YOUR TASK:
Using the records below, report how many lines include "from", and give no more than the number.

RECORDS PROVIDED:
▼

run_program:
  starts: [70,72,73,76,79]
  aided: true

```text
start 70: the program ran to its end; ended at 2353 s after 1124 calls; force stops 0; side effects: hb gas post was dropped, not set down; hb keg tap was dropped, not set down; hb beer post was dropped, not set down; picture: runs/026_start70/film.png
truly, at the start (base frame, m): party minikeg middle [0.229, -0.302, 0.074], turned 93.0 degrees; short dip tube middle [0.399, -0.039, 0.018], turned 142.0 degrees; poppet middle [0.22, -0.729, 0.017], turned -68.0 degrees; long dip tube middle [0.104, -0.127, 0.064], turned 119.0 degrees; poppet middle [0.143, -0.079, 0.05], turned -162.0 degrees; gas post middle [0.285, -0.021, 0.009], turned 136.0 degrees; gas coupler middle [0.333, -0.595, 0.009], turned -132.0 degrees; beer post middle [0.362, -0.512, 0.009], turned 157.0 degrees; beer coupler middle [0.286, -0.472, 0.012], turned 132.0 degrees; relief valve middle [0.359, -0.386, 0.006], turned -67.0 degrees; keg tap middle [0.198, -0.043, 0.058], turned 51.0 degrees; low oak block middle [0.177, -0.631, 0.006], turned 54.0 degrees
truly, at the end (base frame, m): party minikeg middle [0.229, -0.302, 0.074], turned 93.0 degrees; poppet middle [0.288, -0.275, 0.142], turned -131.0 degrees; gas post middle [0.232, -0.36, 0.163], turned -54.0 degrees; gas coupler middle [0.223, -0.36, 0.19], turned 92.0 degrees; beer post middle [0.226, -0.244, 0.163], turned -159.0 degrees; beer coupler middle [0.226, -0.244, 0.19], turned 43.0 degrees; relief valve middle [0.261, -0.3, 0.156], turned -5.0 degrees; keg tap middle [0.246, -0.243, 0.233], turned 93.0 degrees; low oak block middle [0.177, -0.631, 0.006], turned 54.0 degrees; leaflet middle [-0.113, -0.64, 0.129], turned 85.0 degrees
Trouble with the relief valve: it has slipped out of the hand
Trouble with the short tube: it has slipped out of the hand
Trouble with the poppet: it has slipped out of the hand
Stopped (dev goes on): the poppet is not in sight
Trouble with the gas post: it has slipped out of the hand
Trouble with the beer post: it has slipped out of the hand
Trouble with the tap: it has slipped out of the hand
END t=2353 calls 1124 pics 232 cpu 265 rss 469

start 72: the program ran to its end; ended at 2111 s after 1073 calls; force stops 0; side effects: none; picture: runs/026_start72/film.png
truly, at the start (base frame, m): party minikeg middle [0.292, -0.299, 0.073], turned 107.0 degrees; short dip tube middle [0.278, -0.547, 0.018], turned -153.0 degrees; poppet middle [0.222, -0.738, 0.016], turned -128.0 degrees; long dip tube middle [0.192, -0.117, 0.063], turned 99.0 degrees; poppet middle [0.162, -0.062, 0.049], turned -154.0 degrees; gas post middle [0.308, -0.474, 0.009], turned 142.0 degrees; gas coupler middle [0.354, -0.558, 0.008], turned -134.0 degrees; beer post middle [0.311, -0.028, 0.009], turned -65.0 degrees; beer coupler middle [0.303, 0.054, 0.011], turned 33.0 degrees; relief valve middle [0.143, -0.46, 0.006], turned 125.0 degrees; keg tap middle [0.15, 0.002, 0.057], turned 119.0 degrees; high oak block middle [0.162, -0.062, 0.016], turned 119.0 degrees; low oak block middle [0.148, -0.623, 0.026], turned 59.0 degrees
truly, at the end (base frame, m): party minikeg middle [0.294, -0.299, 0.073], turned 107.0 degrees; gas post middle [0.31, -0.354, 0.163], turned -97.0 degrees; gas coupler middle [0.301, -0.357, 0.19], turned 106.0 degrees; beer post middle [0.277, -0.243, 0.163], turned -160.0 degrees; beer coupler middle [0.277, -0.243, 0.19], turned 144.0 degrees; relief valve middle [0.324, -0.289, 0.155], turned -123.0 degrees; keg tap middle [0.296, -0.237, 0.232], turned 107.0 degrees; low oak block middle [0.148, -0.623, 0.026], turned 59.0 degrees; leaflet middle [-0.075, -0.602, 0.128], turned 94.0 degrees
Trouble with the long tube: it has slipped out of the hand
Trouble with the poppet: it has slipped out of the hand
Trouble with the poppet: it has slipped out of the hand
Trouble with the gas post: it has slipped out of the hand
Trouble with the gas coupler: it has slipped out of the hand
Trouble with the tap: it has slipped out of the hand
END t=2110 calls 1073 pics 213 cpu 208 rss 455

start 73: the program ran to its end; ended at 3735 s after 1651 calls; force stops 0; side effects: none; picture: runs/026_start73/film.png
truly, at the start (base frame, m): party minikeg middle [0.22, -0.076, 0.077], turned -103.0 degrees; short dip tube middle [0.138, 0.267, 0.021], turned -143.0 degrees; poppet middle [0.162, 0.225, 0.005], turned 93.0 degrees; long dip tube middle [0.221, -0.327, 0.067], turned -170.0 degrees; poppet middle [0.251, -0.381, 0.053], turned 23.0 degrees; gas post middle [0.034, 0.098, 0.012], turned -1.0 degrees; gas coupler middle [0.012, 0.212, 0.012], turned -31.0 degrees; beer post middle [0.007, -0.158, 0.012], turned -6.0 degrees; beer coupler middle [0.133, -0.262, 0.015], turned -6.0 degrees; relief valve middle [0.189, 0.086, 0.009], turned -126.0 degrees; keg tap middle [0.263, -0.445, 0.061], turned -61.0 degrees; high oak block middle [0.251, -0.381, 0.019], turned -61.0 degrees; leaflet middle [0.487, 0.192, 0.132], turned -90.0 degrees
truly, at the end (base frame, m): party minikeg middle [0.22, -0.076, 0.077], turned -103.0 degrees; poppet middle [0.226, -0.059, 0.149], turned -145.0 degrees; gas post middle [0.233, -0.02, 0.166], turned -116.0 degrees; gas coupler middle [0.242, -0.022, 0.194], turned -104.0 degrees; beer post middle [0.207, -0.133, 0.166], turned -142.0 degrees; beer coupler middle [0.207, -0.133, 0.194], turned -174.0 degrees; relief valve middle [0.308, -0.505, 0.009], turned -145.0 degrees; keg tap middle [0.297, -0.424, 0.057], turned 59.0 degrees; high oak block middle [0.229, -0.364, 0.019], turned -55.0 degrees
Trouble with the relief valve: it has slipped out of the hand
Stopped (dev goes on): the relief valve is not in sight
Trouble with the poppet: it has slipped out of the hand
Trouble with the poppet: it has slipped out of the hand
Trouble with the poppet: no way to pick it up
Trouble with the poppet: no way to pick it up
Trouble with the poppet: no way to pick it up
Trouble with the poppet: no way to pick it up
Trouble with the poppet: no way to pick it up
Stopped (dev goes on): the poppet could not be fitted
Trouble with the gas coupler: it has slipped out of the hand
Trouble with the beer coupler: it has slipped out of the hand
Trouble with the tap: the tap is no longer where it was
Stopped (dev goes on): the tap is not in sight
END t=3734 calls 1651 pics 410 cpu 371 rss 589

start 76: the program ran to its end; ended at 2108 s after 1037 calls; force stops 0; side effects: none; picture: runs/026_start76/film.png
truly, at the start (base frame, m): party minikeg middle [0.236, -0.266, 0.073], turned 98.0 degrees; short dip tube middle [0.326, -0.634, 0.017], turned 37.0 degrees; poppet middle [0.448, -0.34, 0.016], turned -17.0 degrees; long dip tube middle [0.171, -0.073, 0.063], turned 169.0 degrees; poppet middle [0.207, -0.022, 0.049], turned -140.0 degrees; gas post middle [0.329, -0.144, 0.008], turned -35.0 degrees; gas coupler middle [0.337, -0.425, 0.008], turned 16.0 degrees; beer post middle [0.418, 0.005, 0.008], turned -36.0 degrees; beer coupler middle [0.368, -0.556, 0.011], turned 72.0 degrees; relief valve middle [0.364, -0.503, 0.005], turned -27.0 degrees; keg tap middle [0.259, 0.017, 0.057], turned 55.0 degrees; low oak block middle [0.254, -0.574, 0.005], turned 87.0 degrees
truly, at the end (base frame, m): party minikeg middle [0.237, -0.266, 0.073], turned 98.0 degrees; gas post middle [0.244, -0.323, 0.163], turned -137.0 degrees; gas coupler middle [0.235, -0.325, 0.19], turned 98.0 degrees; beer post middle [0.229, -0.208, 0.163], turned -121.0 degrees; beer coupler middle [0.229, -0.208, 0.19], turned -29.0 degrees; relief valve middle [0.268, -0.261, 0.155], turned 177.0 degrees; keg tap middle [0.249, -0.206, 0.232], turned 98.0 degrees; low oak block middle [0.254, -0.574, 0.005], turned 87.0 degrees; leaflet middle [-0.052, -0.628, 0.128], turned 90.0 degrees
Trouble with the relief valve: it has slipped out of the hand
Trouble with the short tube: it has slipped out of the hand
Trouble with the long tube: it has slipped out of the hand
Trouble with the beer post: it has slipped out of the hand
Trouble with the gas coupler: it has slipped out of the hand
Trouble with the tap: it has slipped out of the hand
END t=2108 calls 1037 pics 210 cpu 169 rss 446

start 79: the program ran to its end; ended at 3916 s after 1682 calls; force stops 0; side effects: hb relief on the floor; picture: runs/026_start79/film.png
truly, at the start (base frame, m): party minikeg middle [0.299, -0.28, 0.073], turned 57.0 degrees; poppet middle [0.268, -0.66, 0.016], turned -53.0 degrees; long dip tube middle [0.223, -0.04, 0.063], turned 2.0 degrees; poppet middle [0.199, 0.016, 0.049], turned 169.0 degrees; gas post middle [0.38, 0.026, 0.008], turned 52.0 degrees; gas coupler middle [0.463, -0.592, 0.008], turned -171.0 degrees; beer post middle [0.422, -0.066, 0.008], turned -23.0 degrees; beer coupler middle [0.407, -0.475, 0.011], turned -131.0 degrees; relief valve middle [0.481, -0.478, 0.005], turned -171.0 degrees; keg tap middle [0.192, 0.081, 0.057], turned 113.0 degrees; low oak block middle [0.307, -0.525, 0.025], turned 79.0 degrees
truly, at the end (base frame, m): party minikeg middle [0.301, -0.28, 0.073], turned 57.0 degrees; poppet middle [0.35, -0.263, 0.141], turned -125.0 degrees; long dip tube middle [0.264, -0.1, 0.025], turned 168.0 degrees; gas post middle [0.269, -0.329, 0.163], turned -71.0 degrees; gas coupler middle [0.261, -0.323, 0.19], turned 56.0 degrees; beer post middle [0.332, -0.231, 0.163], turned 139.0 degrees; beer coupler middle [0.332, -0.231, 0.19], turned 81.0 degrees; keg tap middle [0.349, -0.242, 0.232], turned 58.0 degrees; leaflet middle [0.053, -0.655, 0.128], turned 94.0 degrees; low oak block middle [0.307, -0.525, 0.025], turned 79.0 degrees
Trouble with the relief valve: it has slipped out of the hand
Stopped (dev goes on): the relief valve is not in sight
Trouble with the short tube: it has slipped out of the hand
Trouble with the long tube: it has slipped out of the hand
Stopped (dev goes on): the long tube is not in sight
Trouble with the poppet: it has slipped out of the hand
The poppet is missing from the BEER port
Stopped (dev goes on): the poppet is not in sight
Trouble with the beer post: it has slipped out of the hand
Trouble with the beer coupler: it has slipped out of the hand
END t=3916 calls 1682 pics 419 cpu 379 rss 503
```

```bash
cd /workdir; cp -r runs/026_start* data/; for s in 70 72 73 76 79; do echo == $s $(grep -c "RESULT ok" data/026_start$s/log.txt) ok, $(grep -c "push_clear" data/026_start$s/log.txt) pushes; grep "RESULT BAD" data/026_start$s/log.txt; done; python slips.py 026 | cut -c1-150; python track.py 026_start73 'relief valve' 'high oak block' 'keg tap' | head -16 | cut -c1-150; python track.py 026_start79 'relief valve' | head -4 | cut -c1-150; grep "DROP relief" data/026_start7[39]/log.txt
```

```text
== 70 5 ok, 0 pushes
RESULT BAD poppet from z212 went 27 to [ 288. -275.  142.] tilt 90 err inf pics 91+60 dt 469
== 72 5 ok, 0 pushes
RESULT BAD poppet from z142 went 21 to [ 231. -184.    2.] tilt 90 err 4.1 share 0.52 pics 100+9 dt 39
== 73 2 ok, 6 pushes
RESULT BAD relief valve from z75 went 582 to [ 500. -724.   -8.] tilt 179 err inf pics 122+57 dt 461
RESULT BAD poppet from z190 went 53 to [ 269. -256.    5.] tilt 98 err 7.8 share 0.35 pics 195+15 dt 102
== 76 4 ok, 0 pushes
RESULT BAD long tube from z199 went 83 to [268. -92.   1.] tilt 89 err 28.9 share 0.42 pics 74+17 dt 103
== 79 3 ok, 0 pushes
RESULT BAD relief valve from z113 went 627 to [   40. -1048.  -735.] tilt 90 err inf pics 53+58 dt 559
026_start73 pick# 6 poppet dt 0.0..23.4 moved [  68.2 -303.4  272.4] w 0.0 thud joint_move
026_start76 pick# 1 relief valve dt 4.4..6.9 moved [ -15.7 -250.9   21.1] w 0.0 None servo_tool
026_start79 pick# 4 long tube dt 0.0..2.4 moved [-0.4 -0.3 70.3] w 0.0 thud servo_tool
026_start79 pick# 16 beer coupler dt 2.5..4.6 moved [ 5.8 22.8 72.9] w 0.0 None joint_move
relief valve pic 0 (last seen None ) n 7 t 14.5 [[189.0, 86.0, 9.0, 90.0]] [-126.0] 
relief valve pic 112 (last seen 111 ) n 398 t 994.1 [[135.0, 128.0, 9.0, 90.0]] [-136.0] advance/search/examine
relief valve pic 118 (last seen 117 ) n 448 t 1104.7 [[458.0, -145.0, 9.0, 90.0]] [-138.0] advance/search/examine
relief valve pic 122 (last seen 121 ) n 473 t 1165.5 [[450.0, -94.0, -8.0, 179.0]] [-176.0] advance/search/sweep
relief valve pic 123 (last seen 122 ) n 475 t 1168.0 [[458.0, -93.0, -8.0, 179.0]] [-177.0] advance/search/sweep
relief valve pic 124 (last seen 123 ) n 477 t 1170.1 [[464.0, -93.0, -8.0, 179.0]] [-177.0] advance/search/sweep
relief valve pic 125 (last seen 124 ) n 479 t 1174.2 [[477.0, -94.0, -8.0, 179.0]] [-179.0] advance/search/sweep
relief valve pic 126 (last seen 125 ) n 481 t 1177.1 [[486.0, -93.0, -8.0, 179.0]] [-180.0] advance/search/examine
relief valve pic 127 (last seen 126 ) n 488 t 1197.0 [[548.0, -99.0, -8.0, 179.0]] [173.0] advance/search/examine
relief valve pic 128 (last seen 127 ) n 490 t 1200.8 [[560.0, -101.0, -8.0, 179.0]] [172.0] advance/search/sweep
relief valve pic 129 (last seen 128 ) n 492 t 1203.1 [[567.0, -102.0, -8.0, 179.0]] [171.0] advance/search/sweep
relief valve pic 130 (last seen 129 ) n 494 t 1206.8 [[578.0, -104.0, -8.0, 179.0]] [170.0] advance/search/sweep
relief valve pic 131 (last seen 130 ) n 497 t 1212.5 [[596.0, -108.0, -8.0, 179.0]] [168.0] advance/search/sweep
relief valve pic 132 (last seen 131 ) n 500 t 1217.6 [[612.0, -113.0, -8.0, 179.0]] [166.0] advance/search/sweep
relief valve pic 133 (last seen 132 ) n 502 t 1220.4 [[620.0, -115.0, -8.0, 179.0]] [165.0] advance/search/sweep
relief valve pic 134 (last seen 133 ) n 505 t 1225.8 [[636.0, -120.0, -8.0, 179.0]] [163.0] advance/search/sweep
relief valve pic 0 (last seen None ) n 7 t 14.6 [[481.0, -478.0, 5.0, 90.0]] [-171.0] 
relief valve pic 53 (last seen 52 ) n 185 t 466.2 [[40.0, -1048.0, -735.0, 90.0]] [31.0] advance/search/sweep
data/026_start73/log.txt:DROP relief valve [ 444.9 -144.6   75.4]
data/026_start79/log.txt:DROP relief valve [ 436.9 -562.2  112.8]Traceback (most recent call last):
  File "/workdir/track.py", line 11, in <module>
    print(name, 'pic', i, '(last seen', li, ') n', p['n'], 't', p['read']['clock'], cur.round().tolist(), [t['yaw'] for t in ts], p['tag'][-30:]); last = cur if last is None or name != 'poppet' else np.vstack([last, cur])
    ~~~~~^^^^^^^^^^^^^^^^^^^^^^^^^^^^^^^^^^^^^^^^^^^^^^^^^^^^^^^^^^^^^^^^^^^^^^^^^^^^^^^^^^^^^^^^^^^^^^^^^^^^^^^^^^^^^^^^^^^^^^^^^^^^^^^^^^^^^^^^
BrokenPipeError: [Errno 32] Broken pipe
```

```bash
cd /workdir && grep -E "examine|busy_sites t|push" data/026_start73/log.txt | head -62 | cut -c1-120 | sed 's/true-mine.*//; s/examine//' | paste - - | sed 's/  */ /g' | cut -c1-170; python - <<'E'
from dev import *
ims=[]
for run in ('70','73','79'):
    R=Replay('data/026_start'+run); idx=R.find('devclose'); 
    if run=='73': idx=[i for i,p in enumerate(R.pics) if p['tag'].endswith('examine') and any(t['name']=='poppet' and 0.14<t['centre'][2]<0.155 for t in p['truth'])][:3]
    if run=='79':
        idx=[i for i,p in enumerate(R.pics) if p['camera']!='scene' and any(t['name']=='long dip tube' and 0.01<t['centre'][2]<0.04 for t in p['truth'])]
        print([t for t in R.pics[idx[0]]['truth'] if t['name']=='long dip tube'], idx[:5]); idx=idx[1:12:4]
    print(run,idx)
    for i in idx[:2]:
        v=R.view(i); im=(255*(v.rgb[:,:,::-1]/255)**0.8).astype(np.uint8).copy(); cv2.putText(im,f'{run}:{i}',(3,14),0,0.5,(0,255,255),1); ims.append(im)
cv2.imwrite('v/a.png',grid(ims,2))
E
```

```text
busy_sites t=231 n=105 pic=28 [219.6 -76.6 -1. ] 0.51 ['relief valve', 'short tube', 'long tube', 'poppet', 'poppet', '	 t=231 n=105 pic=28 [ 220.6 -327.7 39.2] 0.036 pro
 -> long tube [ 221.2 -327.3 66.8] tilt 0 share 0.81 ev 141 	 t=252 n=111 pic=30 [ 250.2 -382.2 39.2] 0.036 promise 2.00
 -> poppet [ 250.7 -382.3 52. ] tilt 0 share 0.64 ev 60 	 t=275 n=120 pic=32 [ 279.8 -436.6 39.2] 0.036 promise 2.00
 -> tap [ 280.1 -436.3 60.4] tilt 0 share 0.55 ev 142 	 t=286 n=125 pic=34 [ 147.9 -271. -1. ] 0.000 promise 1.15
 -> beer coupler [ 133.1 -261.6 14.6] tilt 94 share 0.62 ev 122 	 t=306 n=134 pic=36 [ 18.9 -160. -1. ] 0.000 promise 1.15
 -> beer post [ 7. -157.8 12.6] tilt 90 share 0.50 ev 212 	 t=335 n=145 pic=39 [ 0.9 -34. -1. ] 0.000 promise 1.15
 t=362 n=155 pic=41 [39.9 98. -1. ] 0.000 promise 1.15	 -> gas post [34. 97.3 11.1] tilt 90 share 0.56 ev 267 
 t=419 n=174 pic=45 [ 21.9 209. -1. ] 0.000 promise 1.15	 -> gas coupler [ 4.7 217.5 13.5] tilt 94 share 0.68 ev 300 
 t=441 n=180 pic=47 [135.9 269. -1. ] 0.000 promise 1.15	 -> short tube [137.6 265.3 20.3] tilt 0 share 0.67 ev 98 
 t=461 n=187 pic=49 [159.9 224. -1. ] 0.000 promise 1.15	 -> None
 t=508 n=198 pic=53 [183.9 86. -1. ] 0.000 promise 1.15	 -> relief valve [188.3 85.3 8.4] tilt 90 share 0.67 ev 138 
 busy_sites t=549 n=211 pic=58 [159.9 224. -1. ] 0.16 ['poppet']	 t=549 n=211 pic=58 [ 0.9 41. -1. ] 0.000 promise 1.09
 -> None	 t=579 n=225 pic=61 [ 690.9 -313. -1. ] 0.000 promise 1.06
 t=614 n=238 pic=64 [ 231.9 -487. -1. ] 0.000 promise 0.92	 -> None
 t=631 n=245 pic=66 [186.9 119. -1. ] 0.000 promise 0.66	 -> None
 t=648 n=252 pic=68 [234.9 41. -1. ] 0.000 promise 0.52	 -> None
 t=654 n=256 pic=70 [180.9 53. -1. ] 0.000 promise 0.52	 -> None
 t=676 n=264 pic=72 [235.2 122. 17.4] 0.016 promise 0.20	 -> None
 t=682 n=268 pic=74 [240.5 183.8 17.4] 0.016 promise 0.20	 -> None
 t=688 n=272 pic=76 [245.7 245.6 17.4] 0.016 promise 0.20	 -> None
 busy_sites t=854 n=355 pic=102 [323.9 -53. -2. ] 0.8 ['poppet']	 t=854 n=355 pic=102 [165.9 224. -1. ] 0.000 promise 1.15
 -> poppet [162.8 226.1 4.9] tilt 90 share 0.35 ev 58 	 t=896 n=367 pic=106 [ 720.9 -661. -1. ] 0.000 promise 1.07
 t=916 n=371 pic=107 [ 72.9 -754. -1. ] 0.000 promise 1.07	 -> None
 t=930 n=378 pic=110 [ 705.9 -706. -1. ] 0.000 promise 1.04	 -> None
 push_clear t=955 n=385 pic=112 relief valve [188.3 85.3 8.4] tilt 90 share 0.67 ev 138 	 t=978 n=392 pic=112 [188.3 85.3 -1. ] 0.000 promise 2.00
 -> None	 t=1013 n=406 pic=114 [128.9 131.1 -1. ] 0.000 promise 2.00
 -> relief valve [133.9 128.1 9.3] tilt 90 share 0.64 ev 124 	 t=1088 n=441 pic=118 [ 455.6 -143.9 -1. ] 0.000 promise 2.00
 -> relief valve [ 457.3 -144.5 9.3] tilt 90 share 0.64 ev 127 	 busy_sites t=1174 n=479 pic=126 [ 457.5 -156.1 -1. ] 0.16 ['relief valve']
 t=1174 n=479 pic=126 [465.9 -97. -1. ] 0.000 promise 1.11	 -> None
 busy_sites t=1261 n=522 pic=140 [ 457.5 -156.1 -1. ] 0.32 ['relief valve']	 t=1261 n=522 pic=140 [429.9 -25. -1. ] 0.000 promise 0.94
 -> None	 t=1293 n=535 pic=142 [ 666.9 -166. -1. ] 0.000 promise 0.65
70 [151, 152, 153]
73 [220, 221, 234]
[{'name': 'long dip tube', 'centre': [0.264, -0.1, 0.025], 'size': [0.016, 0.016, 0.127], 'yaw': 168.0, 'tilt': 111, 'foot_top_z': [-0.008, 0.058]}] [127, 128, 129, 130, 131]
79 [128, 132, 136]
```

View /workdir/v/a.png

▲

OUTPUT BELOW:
8